Taking a unique approach to his long awaited return to composing and producing, Michael has developed the character of "Sonarpilot". "Sonarpilot is my musical alter ego", says Michael. "Think of him as the enigmatic captain of a futuristic vessel that explores remote sonic spaces. As the guide who takes his listeners on a fascinating journey, he takes on a somewhat remote persona, a contemporary version of David Bowie's Major Tom." From ‘First Contact,' the trippy, 23 minute jaunt into deep space electronica that starts with mystical underwater sonar pings, through the loungey, Far East minimal groove of ‘Osaka,' the tracks build as acoustic notes of Sonarpilot's singular excursions, almost like sonic log files.
By design, the tracks do not follow the usual structure or length of a pop song or techno track. Often they launch from one quadrant of sonic space, explore that area and then move on to another sector. Michael adds twists and turns to his sonic landscapes, reflecting his love for books and films that take unexpected plot turns. Sonarpilot's sonic diaries include this element of surprise, making it a perfect soundtrack for listeners with a curious mind and an appetite for unconventional contemporary electronic music.
Michael has always been fascinated by minimalist electronic music. But when he was making music in his teens, the available technology was limited - and expensive. "That's why I started my own recording studio back in the 1980s: I produced bands to pay for the equipment - and when the studio wasn't booked I could work on my own material in a professional environment. I wasn't making any money, but I learned a ton about making music. Still today, this experience is the basis of my creative work," Michael says.
When he started to produce again last year, Michael was blown away by the progress technology has made in the last 15 years. "Today you get a computer with a massive software package, thousands of sounds and a fully automated mixing desk with all the effects you can dream of for the money you had to pay for a couple days of studio time back in the 80's," he explains.
Now, blending his love of off the beaten path music and with the means to work with an unlimited arsenal of sounds, he is excited more than ever before about the unlimited sonic possibilities before him. He sees the end result of Sonarpilot's music as "a personal soundtrack you take with you, a multi-layered palette that you can add new color to with each fresh experience."
"Sonarpilot's music is very accessible in terms of the melodic content and the overall sound," Michael adds. "But it does not necessarily follow the listener's normal expectations regarding genre or structure of a track. My goal is to make music that is not intrusive, that blends into your natural environment but that is interesting enough so you want to listen to it and discover new and interesting elements with each hearing. It's like an acoustic companion with a certain contemplative meditative aspect - perfect for a walk on the beach, a long train ride, a flight or to chill at home."
"First Contact", the opening track on Sonarpilot's album "Mothership", illustrates the way Sonarpilot builds his compositions: The piece begins in a wide open space where you hear the subtle pings underwater underwater - a reminiscence of Pink Floyd's early 70s classic track "Echoes.
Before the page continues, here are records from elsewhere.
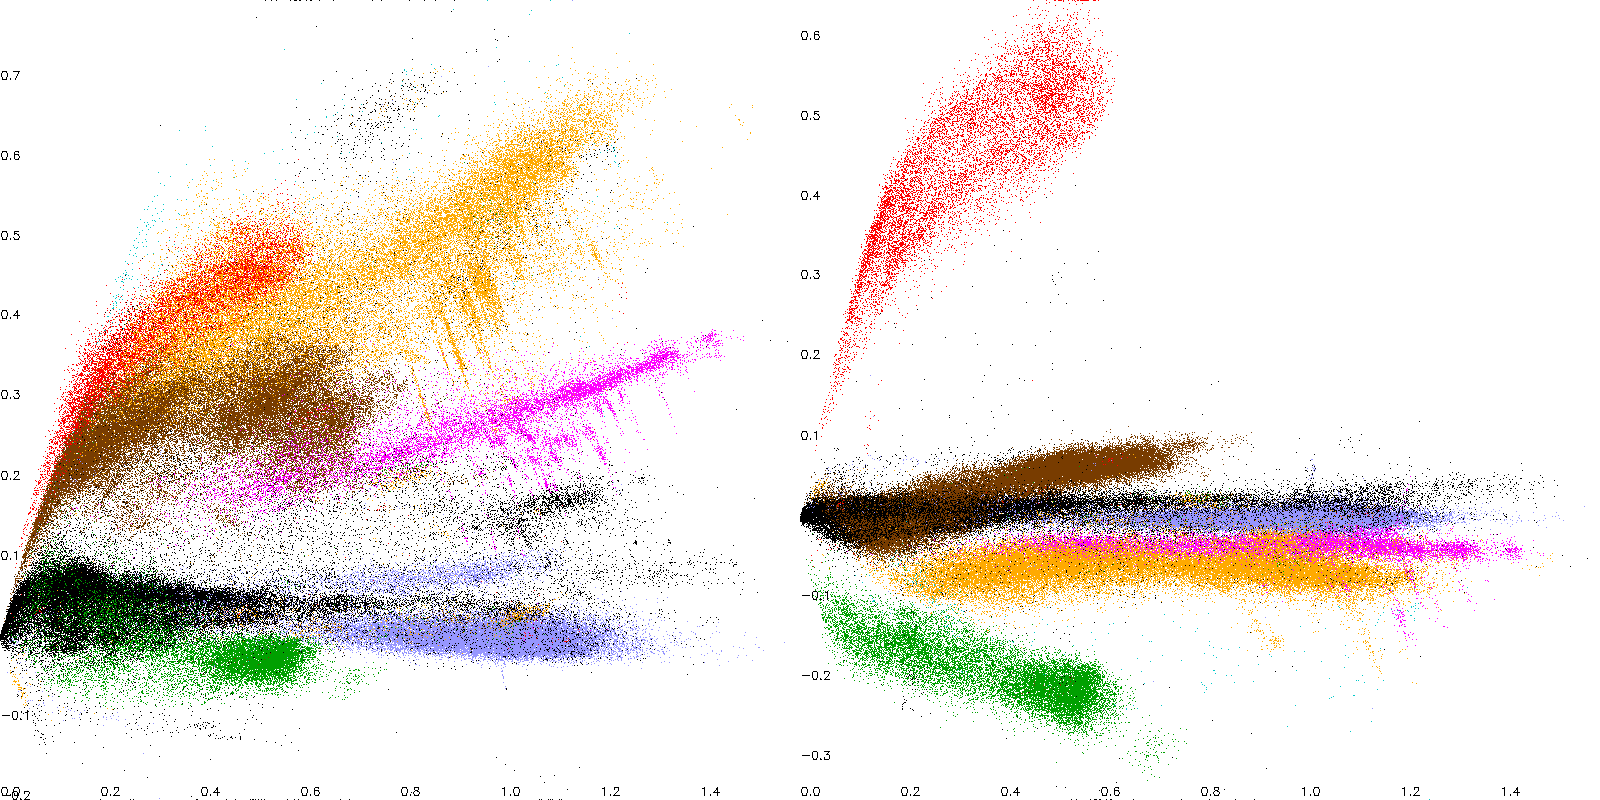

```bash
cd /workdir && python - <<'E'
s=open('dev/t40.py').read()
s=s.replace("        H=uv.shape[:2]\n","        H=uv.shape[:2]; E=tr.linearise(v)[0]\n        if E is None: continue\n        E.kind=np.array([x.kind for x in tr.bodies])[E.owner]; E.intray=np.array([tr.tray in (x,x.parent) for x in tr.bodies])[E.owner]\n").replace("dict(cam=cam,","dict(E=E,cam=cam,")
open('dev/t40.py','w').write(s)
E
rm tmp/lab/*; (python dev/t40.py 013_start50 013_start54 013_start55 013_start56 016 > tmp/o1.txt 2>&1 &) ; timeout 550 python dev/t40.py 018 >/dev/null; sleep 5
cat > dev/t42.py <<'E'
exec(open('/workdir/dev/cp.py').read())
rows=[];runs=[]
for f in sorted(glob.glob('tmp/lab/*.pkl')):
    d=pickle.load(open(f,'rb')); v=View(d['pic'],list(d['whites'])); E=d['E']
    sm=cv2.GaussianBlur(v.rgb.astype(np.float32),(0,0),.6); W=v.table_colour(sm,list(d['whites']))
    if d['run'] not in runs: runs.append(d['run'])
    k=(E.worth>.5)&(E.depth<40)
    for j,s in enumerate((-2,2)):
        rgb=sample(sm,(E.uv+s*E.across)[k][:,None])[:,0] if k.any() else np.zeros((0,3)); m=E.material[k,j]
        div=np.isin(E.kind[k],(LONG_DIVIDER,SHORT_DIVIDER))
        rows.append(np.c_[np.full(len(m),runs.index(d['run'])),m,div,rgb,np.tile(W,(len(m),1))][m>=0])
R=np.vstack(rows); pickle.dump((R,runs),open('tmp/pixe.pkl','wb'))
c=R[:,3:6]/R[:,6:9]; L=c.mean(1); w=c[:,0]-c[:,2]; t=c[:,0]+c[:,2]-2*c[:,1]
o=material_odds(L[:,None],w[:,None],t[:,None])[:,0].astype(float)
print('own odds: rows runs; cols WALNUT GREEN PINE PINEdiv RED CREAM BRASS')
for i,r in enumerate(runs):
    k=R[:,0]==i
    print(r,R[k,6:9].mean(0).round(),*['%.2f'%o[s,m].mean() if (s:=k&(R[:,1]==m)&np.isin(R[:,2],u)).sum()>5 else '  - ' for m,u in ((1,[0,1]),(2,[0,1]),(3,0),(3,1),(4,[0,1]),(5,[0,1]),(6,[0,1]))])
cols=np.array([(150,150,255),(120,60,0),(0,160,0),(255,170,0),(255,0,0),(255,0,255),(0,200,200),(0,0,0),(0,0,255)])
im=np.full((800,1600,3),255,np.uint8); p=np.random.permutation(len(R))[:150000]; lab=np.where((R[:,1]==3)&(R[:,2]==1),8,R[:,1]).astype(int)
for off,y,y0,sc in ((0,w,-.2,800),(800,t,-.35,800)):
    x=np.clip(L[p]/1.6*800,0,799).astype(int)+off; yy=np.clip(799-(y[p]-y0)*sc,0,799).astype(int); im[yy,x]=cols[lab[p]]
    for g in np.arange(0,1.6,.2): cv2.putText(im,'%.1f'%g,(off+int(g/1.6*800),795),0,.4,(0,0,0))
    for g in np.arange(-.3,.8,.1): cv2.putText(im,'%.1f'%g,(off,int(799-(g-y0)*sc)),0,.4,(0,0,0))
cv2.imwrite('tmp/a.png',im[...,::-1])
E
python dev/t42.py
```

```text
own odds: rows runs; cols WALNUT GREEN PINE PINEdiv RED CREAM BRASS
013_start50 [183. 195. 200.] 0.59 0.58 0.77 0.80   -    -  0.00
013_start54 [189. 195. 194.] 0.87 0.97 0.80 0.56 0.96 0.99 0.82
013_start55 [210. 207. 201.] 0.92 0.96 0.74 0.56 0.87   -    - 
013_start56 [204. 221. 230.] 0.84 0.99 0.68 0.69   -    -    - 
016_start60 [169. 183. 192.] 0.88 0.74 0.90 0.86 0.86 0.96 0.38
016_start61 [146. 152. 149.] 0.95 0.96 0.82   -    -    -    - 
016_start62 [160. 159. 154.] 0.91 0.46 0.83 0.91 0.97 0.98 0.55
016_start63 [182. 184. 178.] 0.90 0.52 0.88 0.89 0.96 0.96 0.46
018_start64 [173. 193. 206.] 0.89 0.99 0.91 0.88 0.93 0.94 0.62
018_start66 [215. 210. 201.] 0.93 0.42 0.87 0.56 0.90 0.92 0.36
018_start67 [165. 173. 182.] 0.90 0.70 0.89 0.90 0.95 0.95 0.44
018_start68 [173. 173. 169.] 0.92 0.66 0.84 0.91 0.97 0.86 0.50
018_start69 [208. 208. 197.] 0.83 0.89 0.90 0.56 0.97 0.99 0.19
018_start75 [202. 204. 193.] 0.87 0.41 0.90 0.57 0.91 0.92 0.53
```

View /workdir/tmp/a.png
There are blank spaces between the pings, which grow louder as you imagine the vessel coming towards you. A pattern of piano notes emerges out of the distance and creates space around the vessel as it gets closer still. With its later sense that the piano is bubbling up through the murky water, the track draws inspiration from "Aquarium," a piece composed by French composer Camille Saint-Saens as part of his cycle "Le Carnaval Des Animaux" before moving on into a sequence of trippy ambient techno parts. Think Mike Oldfield's "Tubular Bells" remixed by Underworld.
The mix of psychedelic concept-album influences and contemporary electronic music is typical for the sound of Sonarpilot: Growing up in the 70s, Michael was fascinated by innovative artists from Bowie, Pink Floyd and Roxy Music to the electronic output of pioneers like Tangerine Dream, Kraftwerk and Jean-Michel Jarre. With the explosion of Punk and New Wave, Sonarpilot was inspired to make music himself. He acquired an electric guitar, a 4-track tape recorder, a slightly battered TR 606 drum machine and a Korg MS-20 analog synth, and began to work. Main influences at that time were british synth-pop bands such as Yazoo, Bronski Beat, New Order, Heaven 17 and the Eurythmics as well as more experimental artists such as Brian Eno and Laurie Anderson.
When he opened his own studio, Michael began to use extensively digital technology, samplers and synthesizers. Towards the end of the 1980's his sound was losing the typical song-structure, tracks became longer and increasingly technoid. Then came real life, the founding of what became a multi-million dollar international corporation, travels around the world and years in exile from his musical passion. In 2008, he handed over the day to day operations to a successor, grabbed his old guitar from the attic, bought a pile of computer based sound equipment and, as if welcoming an old friend back into his life, began again making music.
"When I started after a break of 15 years, I didn't know what would happen," he says. "Could I still do this? Could I still make music that was personally exciting to me and relevant to people in the late 2000s? I was happily surprised that the experience was like stepping back into a wonderful old place that I hadn't been to in a long time. The creative process felt immediately familiar and very comfortable, as if you put on an old cherished sweater that had been set aside for a long time. Soon I was working all day long on new material and quickly it grew into an expansive concept that incorporated my longtime influences and new sounds I began experimenting with. That's when I realized that I needed a unique identity to transport the experience of these sonic landscapes - so I created Sonarpilot! I am very excited about the project. It's been an extraordinary journey and I can't wait to see where it takes me next. I look very much forward to releasing the material and sending Sonarpilot on his journey to the hearts and minds of interested listeners."